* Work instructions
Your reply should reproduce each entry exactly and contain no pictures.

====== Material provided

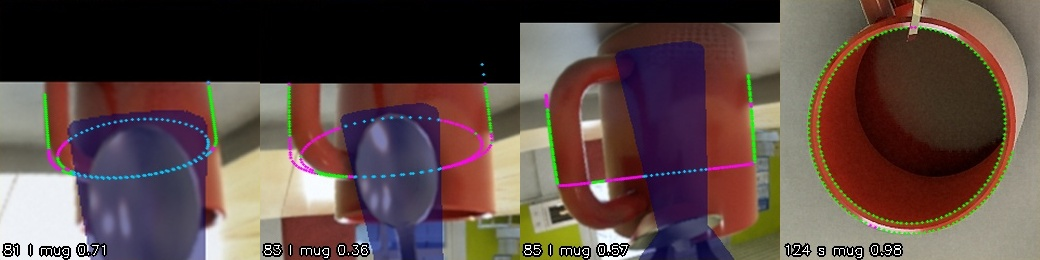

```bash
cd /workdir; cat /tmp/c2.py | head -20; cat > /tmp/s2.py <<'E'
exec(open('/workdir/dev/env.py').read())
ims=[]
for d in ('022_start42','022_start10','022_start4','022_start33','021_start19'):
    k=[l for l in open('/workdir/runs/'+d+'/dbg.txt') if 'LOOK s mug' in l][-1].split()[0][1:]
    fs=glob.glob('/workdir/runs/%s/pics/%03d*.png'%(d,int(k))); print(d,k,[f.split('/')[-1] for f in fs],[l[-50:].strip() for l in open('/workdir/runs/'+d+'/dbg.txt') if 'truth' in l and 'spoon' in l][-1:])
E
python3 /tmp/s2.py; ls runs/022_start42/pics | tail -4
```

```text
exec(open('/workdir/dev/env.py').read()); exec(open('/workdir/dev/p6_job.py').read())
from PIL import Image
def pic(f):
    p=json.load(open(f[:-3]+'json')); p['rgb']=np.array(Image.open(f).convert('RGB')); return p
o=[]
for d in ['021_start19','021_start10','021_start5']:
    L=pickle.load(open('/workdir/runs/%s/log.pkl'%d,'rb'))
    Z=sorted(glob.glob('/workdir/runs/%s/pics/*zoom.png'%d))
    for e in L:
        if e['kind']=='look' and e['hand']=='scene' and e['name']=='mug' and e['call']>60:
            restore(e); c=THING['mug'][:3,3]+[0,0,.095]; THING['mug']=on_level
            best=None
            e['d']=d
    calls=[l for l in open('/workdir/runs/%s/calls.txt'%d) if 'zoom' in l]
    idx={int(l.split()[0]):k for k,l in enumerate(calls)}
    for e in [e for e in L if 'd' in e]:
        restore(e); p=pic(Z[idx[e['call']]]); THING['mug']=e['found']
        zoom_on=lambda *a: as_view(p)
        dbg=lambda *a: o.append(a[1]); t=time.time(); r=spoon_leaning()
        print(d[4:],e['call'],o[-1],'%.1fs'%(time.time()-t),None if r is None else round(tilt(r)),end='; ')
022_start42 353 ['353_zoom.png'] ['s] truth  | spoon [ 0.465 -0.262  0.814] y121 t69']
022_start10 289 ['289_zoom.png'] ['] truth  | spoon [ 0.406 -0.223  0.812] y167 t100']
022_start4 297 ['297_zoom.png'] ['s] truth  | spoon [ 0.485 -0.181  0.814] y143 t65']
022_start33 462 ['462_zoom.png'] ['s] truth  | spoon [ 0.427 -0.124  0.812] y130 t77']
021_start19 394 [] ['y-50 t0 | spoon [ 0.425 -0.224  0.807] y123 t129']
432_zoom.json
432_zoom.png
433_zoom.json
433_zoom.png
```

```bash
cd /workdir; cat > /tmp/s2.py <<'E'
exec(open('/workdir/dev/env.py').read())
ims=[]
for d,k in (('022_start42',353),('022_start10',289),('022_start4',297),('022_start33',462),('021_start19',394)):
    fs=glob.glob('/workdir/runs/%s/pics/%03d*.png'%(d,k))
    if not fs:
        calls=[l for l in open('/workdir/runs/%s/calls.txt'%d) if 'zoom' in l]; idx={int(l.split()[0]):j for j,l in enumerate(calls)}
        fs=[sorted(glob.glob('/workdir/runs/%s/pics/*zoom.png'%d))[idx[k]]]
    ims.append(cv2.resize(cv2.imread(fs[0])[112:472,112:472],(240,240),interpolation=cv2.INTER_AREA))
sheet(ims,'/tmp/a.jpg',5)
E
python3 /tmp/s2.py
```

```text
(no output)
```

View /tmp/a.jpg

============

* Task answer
```bash
cd /workdir; cat /tmp/c2.py | head -20; cat > /tmp/s2.py <<'E'
exec(open('/workdir/dev/env.py').read())
ims=[]
for d in ('022_start42','022_start10','022_start4','022_start33','021_start19'):
    k=[l for l in open('/workdir/runs/'+d+'/dbg.txt') if 'LOOK s mug' in l][-1].split()[0][1:]
    fs=glob.glob('/workdir/runs/%s/pics/%03d*.png'%(d,int(k))); print(d,k,[f.split('/')[-1] for f in fs],[l[-50:].strip() for l in open('/workdir/runs/'+d+'/dbg.txt') if 'truth' in l and 'spoon' in l][-1:])
E
python3 /tmp/s2.py; ls runs/022_start42/pics | tail -4
```

```text
exec(open('/workdir/dev/env.py').read()); exec(open('/workdir/dev/p6_job.py').read())
from PIL import Image
def pic(f):
    p=json.load(open(f[:-3]+'json')); p['rgb']=np.array(Image.open(f).convert('RGB')); return p
o=[]
for d in ['021_start19','021_start10','021_start5']:
    L=pickle.load(open('/workdir/runs/%s/log.pkl'%d,'rb'))
    Z=sorted(glob.glob('/workdir/runs/%s/pics/*zoom.png'%d))
    for e in L:
        if e['kind']=='look' and e['hand']=='scene' and e['name']=='mug' and e['call']>60:
            restore(e); c=THING['mug'][:3,3]+[0,0,.095]; THING['mug']=on_level
            best=None
            e['d']=d
    calls=[l for l in open('/workdir/runs/%s/calls.txt'%d) if 'zoom' in l]
    idx={int(l.split()[0]):k for k,l in enumerate(calls)}
    for e in [e for e in L if 'd' in e]:
        restore(e); p=pic(Z[idx[e['call']]]); THING['mug']=e['found']
        zoom_on=lambda *a: as_view(p)
        dbg=lambda *a: o.append(a[1]); t=time.time(); r=spoon_leaning()
        print(d[4:],e['call'],o[-1],'%.1fs'%(time.time()-t),None if r is None else round(tilt(r)),end='; ')
022_start42 353 ['353_zoom.png'] ['s] truth  | spoon [ 0.465 -0.262  0.814] y121 t69']
022_start10 289 ['289_zoom.png'] ['] truth  | spoon [ 0.406 -0.223  0.812] y167 t100']
022_start4 297 ['297_zoom.png'] ['s] truth  | spoon [ 0.485 -0.181  0.814] y143 t65']
022_start33 462 ['462_zoom.png'] ['s] truth  | spoon [ 0.427 -0.124  0.812] y130 t77']
021_start19 394 [] ['y-50 t0 | spoon [ 0.425 -0.224  0.807] y123 t129']
432_zoom.json
432_zoom.png
433_zoom.json
433_zoom.png
```

```bash
cd /workdir; cat > /tmp/s2.py <<'E'
exec(open('/workdir/dev/env.py').read())
ims=[]
for d,k in (('022_start42',353),('022_start10',289),('022_start4',297),('022_start33',462),('021_start19',394)):
    fs=glob.glob('/workdir/runs/%s/pics/%03d*.png'%(d,k))
    if not fs:
        calls=[l for l in open('/workdir/runs/%s/calls.txt'%d) if 'zoom' in l]; idx={int(l.split()[0]):j for j,l in enumerate(calls)}
        fs=[sorted(glob.glob('/workdir/runs/%s/pics/*zoom.png'%d))[idx[k]]]
    ims.append(cv2.resize(cv2.imread(fs[0])[112:472,112:472],(240,240),interpolation=cv2.INTER_AREA))
sheet(ims,'/tmp/a.jpg',5)
E
python3 /tmp/s2.py
```

```text
(no output)
```

View /tmp/a.jpg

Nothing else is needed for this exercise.